Я вспомнила, что недавно мама называла Вику солнышком. Удивительно, как быстро, как мгновенно все было забыто, вычеркнуто, стерто. С какой ненавистью смотрела мама на Вику! Как будто не глупость Вика сделала, а продуманно навела беду.

Так мы все стояли, когда в незахлопнувшуюся дверь вошла Шполянская-старшая, в отличие от нас вся прибранная, спокойная, веки приспущены, наведены зеленым и выражают упрек.

— Узнаешь? — Мать повела подбородком в сторону монет, затерявшихся между тюбиками и плоскими коробочками «тона». — Я тебя спрашиваю, узнаешь?

Викина мать опасливо сделала шаг вперед и рассмеялась:

— А то ты раньше не знала, что они красятся?

— Нет, ты это узнаешь? — Мать рванула ворот, как будто ей вот-вот должно было стать дурно. Другой рукой она подхватила со стола и поднесла к самому носу Шполянской две монеты. — Узнаешь?

— Нет.

— Нет?

— Я тебе говорю — нет!

— Тогда спросим у твоей дочери, откуда она приволокла их к нам в дом?

— Вика?

И вот мы вчетвером стояли вокруг стола, и разгадка вся была в руках Вики. Не сама же она в конце концов откопала золото? С таким вопросом мы все смотрели на нее, а она на нас не смотрела. Лицо у нее было не вызывающее, не упрямое, просто другое. По этому непохожему и некрасивому лицу я видела, как ей плохо.

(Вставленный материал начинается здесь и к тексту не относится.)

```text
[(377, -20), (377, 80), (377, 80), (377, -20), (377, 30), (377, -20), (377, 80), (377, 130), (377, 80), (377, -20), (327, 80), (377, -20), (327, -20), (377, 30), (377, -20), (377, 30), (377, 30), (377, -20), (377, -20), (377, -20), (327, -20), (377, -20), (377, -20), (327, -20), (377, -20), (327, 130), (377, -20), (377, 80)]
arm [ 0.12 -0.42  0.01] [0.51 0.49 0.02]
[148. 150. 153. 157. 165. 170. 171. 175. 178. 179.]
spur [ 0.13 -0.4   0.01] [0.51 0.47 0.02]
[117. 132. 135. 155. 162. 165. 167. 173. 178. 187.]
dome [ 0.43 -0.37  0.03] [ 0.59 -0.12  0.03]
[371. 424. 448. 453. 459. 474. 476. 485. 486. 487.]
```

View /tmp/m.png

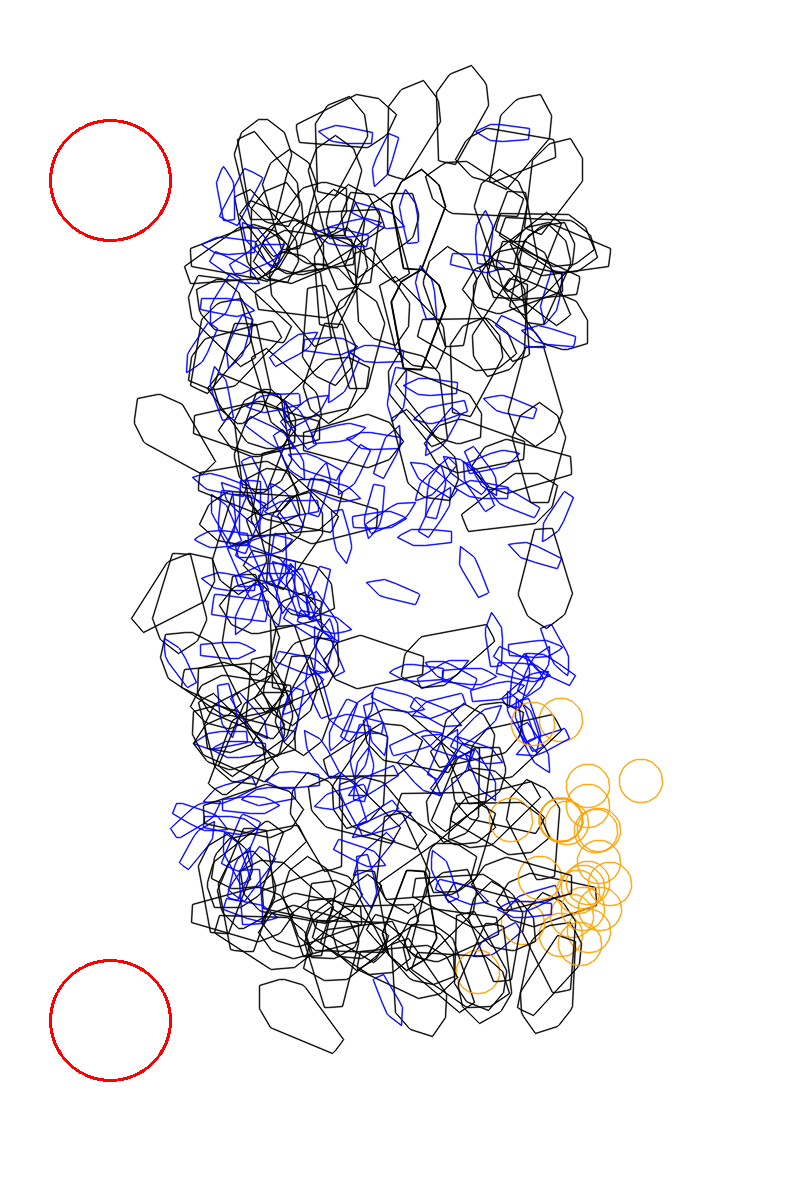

— Вика! — теперь настала очередь Шполянской-старшей трясти дочь за плечи, что она и проделала с большим энтузиазмом. — Вика, я знаю, тут замешан этот негодяй, этот Поливанов! Вика, отвечай, ты даже не представляешь, в какую историю можешь влететь!

— А что им представлять? Мы же до шестнадцати лет любую беду от них отводили! Привыкли на чужих спинах в рай ехать! — Мама теперь говорила медленно, достойно, безо всякой дрожи в голосе.

Еще бы! Отец не только оказался вне подозрений — можно было при помощи находки, сделанной в Викиной косметичке, всему миру объяснить — не виновен!

Мне же было как-то не по себе. С одной стороны, укрывательство кладов — уголовное преступление. С другой — Вика кинулась ко мне за помощью, а что вышло? И потом, я просто жалела Вику. И тогда, когда голова ее моталась из стороны в сторону, а на лице не было никакого, ну просто никакого выражения. И сейчас, когда мы как бы объединились против нее. А она стояла одна с той стороны стола, и на лице ее опять не было никакого выражения. Она предоставляла нам делать все, что угодно, но ни помочь, ни сопротивляться не собиралась.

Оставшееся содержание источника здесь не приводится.